Scenario 4: The People in the Land of Oz
An adjustment program is achieved with grassroots participation. In this last scenario, the government, with a view toward medium-term national development and pressured by strong actions by organizations of peasants, artisans, national small industry and the urban and rural cooperative movement, reaches an agreement with the IMF that includes the interests and production potential of the peasants, artisans and small national industry.

There is limited foreign aid, which is used mainly to reactivate the grassroots economy, but without excluding the contributions of business sectors able to rationalize and convert their enterprises without the advantages that a conventional program offers them to de-capitalize production: growing proletarianization, unemployment and low salaries that increase their profit levels.
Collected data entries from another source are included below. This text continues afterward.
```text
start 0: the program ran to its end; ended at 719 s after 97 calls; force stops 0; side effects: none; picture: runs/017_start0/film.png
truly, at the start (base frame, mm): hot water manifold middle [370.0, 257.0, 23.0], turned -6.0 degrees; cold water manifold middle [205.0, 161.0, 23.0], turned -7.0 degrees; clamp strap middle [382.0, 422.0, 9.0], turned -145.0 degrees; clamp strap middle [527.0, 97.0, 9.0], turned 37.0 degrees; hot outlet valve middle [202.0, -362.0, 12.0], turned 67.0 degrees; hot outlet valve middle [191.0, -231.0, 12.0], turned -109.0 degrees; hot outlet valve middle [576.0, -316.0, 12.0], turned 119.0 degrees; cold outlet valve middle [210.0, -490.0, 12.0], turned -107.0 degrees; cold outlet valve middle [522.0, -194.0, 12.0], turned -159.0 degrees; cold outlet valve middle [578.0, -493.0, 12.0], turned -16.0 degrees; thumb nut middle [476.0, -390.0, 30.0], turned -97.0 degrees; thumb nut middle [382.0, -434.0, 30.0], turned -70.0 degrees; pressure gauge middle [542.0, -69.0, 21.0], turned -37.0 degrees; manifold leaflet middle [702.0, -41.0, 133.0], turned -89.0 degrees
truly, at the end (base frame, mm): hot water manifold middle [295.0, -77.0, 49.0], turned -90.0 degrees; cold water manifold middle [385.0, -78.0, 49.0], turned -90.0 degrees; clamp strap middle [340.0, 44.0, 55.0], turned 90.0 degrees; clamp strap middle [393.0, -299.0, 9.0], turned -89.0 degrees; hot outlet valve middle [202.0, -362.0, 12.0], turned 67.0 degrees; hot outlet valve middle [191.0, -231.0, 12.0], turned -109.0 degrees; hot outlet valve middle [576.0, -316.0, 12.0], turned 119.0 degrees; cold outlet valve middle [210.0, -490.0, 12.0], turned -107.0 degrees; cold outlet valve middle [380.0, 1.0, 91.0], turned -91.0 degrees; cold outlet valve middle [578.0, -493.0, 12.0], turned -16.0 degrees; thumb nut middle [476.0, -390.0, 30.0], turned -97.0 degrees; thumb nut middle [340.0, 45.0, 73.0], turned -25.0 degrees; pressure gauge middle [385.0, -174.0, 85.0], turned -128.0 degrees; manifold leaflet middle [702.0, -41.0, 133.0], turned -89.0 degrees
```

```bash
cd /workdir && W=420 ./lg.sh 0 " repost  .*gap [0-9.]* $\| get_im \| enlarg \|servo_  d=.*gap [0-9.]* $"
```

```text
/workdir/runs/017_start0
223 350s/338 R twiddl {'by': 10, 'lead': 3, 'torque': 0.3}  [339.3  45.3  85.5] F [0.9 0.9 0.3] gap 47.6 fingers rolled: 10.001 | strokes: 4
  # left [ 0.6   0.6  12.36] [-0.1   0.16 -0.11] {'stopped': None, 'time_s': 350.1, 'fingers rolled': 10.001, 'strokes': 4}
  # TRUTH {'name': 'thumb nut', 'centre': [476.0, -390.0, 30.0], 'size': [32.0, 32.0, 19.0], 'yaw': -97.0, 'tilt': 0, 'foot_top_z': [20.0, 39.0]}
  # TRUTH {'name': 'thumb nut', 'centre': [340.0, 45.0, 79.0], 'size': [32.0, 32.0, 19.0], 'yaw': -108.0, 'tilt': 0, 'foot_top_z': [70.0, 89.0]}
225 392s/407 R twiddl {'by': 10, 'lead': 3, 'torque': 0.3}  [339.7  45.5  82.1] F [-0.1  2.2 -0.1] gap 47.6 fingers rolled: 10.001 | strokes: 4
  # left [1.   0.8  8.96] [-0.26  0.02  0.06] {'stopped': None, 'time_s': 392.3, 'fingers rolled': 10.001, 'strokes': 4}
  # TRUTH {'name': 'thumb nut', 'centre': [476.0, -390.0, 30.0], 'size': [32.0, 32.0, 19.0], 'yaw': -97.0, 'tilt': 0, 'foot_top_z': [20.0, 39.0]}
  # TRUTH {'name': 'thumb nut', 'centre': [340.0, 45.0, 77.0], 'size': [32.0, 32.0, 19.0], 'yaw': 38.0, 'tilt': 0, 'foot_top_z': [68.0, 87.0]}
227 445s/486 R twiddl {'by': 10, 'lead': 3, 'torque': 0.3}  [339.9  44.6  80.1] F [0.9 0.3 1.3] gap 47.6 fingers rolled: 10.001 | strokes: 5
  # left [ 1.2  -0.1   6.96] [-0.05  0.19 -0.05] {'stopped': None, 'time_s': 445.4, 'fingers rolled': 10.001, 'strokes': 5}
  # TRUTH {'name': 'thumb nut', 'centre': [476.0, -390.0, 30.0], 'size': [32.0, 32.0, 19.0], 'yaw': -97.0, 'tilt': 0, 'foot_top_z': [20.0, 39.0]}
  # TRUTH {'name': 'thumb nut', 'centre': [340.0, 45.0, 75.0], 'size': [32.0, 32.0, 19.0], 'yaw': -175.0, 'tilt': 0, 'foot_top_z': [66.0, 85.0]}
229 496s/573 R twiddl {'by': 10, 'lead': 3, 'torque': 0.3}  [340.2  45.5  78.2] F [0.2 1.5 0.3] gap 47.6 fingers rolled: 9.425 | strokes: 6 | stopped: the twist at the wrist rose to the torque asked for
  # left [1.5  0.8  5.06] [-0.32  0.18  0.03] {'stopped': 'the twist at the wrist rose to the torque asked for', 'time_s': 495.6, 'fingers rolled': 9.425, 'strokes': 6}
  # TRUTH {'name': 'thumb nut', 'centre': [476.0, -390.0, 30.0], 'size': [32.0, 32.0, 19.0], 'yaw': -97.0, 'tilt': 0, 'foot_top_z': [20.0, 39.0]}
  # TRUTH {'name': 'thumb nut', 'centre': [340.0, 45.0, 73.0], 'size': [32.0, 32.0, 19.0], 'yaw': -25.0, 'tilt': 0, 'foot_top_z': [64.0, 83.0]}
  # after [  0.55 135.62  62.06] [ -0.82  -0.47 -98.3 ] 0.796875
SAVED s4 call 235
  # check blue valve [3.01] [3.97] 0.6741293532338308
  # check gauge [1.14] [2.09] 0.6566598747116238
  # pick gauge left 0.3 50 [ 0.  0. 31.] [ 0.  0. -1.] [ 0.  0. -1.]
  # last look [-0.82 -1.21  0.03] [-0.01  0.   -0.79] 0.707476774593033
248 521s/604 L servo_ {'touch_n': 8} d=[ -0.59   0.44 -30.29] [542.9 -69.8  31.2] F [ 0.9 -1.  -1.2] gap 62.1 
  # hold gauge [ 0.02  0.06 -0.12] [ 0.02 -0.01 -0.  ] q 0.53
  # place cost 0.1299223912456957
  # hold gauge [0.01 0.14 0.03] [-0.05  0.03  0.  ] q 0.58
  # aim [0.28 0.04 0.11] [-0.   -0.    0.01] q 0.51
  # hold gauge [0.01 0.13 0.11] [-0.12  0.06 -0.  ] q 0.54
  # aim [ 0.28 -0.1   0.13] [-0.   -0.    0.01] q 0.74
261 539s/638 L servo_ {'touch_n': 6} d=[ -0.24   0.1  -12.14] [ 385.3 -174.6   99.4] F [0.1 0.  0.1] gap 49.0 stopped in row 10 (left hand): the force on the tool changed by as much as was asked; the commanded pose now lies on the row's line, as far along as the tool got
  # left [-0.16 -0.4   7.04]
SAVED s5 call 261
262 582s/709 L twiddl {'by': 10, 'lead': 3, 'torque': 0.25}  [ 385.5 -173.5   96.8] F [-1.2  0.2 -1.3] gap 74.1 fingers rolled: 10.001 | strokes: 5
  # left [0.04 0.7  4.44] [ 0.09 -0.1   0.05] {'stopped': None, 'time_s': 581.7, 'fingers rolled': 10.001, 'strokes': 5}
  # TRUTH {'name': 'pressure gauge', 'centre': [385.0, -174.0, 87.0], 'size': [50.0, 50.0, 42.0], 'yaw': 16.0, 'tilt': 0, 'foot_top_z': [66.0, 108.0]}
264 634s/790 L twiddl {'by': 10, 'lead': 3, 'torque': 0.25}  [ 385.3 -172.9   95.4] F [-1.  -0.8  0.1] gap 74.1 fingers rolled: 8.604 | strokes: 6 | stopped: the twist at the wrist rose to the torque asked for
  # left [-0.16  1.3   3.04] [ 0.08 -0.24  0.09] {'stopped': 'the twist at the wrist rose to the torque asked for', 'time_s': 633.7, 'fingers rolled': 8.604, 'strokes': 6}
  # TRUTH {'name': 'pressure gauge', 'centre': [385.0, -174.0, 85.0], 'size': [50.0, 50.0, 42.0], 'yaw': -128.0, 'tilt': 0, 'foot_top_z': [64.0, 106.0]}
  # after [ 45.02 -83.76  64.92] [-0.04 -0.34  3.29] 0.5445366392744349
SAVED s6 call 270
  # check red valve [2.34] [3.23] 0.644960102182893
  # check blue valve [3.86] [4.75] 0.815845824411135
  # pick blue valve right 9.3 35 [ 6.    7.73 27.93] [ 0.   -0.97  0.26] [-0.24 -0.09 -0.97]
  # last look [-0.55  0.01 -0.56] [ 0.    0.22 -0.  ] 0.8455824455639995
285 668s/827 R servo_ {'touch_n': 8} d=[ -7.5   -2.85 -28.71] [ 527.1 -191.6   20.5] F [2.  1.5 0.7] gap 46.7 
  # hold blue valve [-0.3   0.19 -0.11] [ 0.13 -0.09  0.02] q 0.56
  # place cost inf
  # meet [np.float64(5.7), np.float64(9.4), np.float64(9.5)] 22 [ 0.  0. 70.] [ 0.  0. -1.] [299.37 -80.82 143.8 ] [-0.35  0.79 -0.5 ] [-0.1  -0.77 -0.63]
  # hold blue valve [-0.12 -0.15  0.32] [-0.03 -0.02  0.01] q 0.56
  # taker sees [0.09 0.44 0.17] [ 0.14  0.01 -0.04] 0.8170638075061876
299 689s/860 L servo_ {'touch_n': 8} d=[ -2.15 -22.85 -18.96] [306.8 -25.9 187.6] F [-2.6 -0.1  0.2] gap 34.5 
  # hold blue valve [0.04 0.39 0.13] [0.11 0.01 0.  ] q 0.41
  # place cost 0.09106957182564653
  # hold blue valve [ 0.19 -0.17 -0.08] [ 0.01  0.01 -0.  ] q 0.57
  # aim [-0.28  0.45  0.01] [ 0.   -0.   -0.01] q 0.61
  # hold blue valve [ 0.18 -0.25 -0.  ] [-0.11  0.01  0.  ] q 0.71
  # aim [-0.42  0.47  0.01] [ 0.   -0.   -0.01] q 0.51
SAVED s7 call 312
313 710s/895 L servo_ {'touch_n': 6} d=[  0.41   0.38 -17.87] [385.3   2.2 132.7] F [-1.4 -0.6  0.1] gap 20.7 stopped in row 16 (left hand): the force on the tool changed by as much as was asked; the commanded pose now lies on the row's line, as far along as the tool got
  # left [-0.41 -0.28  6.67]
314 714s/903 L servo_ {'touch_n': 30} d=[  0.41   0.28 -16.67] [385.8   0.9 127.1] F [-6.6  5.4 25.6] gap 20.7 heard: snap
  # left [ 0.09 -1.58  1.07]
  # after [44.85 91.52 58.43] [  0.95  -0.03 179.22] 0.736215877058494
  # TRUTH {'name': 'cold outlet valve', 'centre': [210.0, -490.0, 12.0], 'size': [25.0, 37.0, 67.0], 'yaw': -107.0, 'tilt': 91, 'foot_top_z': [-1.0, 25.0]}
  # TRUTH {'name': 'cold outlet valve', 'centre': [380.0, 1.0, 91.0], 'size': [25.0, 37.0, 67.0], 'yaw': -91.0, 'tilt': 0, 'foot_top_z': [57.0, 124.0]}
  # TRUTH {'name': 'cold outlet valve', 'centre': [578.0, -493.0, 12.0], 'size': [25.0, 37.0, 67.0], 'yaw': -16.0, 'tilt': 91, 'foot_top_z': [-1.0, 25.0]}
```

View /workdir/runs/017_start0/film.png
This scenario is actually an improved version of the first one, in which the basic difference is that the fulcrum of the adjustment program is support for the conversion of the productive and social sectors. It has advantages over the first because it guarantees the recovery of domestic production, a crucial component in any economic reactivation plan. The first scenario only treats this problem in compensatory fashion, and as a political mechanism to undermine the opposition; it thus creates political clientele instead of a social base whose medium-term economic interests are represented in the stabilization and adjustment program.

In this scenario, the debates within the FSLN about whether or not to co-govern will disappear, and the FSLN will be rejuvenated, mobilizing the grassroots sectors around their own alternatives and pressuring the government to go further along this road.

This scenario, in reality, is what Nicaragua needs most in economic and social terms. Nonetheless, it is not viewed as possible in the short run. It is a scenario for the medium future and a focal point of hope for the grassroots movement. It is a scenario to be built from below, inasmuch as there are still no alternative national proposals rooted in the practice and experience of grassroots organizations, particularly with respect to non-subsidized economic self-management, that could oppose the slow or accelerated denationalization generated in the other economic policy options analyzed. Since these alternatives do yet not exist, the FSLN's concertation process with the government will continue having three faces for the rest of 1991: reactive from the grassroots side, rational from the institutional side seeking to maintain the transition protocol, and self-serving from the side of the emerging Sandinista entrepreneurial class, which will be seeking its own benefits.

The most likely scenario for 1991 is a combination of 2 and 3, with a glimmer of hope for a slightly gentler program than the IMF would prefer. Nonetheless, some important fractions from the base of the grassroots movement can be expected to come up with creative adaptations to the international and national panorama.